The lady was showing Ruth how to tie the hijab.
There! All set!
There were lots of different colors, styles, and fabric choices. They ranged in price from 30 dirhams ($4.23 CAD, $3.10 USD) to 130 dirhams ($18.30 CAD, $13.30 USD). Ruth decided on one of the cheaper ones, but she says that it doesn't stay put very well. Perhaps that is related to the material, or perhaps the style of tying it. She'll have to experiment a little bit.
With that done, we went exploring again. We set off wandering through the souk market again, this time in a different direction. We had to go through the other side of the market to make our way to the two palaces.
The leather guys.
The metalwork guys.
Lots of stray cats.
Donkey and cart.
We made it through the souk, and whether or not we were imagining it,... but it certainly seemed like we didn't get harassed by the vendors as much, with Ruth wearing her head scarf. Who knows?
We made our way to the area where there are two palaces. Neither one of them being used as such. The first is called Bahia Palace and it's actually fairly new, having been built between 1870 and 1900. Interesting ceilings and decoration, but we found it odd that the rooms were totally empty.
It only cost 10 dirhams ($1.41 CAD, $1.05 USD), so very cheap entrance fee, but I didn't think it was worth much more than that.
Ruth and the flowers.
Don't forget to look up!
Interesting to wander around, but not spectacular by any means. We then headed over to the much older El Badi Palace, which is more of a ruin than anything else. Built between 1578 and 1593, much of it was demolished in the late 17th century by an incoming Sultan who wanted his palace located elsewhere. Again, only 10 dirhams entrance fee.

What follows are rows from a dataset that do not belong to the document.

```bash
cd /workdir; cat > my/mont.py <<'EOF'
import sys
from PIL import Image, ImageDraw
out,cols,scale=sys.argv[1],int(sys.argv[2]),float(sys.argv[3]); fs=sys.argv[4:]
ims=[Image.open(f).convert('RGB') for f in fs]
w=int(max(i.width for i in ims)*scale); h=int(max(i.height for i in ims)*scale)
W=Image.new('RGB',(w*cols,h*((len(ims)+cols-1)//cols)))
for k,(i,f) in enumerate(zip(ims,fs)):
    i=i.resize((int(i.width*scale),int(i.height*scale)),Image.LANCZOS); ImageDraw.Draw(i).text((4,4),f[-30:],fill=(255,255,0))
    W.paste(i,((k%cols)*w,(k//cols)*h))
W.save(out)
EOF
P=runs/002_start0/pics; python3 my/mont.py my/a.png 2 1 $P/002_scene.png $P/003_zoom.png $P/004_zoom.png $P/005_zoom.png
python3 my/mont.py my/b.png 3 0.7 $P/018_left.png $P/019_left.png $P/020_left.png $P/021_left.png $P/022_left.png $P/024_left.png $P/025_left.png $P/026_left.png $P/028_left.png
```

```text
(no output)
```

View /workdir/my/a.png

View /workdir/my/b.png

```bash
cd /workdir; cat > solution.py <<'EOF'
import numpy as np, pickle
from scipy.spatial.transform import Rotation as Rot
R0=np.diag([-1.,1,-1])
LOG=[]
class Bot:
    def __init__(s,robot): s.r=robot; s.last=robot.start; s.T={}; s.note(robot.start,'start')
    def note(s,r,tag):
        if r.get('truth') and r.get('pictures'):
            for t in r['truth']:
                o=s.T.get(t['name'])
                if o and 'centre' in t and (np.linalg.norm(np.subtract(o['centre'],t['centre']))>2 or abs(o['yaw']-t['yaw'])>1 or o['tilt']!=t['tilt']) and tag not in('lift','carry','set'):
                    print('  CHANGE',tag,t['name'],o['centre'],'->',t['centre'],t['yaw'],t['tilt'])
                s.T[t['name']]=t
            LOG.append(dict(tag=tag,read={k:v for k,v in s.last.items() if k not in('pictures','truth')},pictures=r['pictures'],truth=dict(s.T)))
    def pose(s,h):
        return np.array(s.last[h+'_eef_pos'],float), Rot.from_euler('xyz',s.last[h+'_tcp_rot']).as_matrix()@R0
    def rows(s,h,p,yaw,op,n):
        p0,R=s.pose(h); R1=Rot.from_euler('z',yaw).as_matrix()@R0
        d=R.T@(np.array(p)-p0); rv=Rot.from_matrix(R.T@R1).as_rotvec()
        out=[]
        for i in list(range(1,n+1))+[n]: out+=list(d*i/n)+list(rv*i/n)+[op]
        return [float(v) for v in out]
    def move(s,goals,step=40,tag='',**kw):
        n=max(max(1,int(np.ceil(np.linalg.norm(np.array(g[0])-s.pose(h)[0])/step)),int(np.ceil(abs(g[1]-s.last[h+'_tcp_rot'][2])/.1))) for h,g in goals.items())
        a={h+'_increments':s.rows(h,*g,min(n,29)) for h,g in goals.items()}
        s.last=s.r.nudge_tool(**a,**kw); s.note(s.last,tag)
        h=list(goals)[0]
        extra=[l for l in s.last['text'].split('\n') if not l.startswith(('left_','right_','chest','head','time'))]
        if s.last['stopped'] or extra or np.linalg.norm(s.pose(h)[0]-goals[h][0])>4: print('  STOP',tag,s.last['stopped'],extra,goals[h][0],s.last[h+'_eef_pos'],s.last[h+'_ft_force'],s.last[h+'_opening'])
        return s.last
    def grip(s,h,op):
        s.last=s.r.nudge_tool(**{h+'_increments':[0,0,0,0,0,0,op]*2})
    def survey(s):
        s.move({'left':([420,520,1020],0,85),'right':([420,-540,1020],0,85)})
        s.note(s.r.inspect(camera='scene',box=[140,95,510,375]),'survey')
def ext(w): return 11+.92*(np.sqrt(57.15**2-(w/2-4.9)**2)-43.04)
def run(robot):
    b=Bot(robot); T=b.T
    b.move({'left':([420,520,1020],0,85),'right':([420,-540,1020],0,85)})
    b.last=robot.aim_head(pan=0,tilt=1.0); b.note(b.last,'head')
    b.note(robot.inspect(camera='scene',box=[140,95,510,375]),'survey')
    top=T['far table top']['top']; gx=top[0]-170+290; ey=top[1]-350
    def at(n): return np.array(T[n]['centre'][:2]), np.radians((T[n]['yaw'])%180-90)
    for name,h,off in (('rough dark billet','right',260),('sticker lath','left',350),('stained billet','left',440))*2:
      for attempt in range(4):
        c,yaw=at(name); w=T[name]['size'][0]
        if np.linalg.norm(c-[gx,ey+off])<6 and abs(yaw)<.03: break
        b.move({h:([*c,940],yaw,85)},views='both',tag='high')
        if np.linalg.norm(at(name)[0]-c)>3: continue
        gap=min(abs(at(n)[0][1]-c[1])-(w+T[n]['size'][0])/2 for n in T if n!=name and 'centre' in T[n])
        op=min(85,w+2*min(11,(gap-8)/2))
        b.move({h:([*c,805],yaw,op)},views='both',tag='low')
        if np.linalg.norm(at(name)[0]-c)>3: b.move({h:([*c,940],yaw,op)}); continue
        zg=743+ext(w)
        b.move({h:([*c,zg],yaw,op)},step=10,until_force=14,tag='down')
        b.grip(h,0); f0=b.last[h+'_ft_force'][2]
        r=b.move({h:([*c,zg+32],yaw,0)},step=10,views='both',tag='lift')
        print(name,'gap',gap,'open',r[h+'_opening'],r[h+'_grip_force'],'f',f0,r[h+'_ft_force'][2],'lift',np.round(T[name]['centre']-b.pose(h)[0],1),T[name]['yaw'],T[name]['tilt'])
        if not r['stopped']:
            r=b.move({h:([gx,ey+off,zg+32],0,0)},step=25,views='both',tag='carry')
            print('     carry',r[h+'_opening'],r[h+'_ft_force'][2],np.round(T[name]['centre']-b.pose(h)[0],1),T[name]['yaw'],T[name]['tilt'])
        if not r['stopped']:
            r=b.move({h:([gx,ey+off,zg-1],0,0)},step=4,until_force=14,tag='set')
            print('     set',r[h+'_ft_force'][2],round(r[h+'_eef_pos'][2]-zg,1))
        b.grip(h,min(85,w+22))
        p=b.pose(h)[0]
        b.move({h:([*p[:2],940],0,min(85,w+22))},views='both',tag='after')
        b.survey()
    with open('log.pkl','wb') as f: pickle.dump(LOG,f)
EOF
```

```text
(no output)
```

Old thick walls. That's about all that remains of the palace.
Not much left to see.
Ruth, overlooking El Badi Palace.
A doorway to a fancy restaurant we came across on the way back.
Yesterday evening, we went out with Marco and the young couple from Croatia who are also staying here, Magdalena and Davor.
Magdalena and Davor are doing a tour into the desert that we are also interested in doing, so we went with them to talk to Azziz, the guy that Marco knows who books the tours. Looks really interesting, and we'll probably leave Monday morning to do that. Now do we choose the three day/two night group tour, or the six day/five night private tour??
We don't normally do group or guided tours, but in this situation we think we'll see and learn a lot more than if we try and do it on our own. Besides, we have some Christmas money to use doing something we wouldn't normally do, so perhaps this will be a good use for that!
Later on, we went out for dinner. We had originally planned on going out for street food, but decided to go with the others for some company.
We will feast like Moroccan royalty!
I had the meatball tajine.
And Ruth had the beef and prune tajine.
Ruth, Magdalena, Davor, and Marco.
The meal worked out to about 60 dirhams ($8.40 CAD, $6.20 USD) each, tip included. You'll notice there is no alcohol on the table. Muslims don't drink alcohol, so it is not availabe at typical restaurants. Tourist restaurants do serve alcohol (expensive) and it is available at the bigger grocery stores (also expensive), so we're pretty much on the wagon while in Morocco.
Not sure what's on the agenda for today, but we're going back to visit Azziz again to settle what kind of tour we're going to do.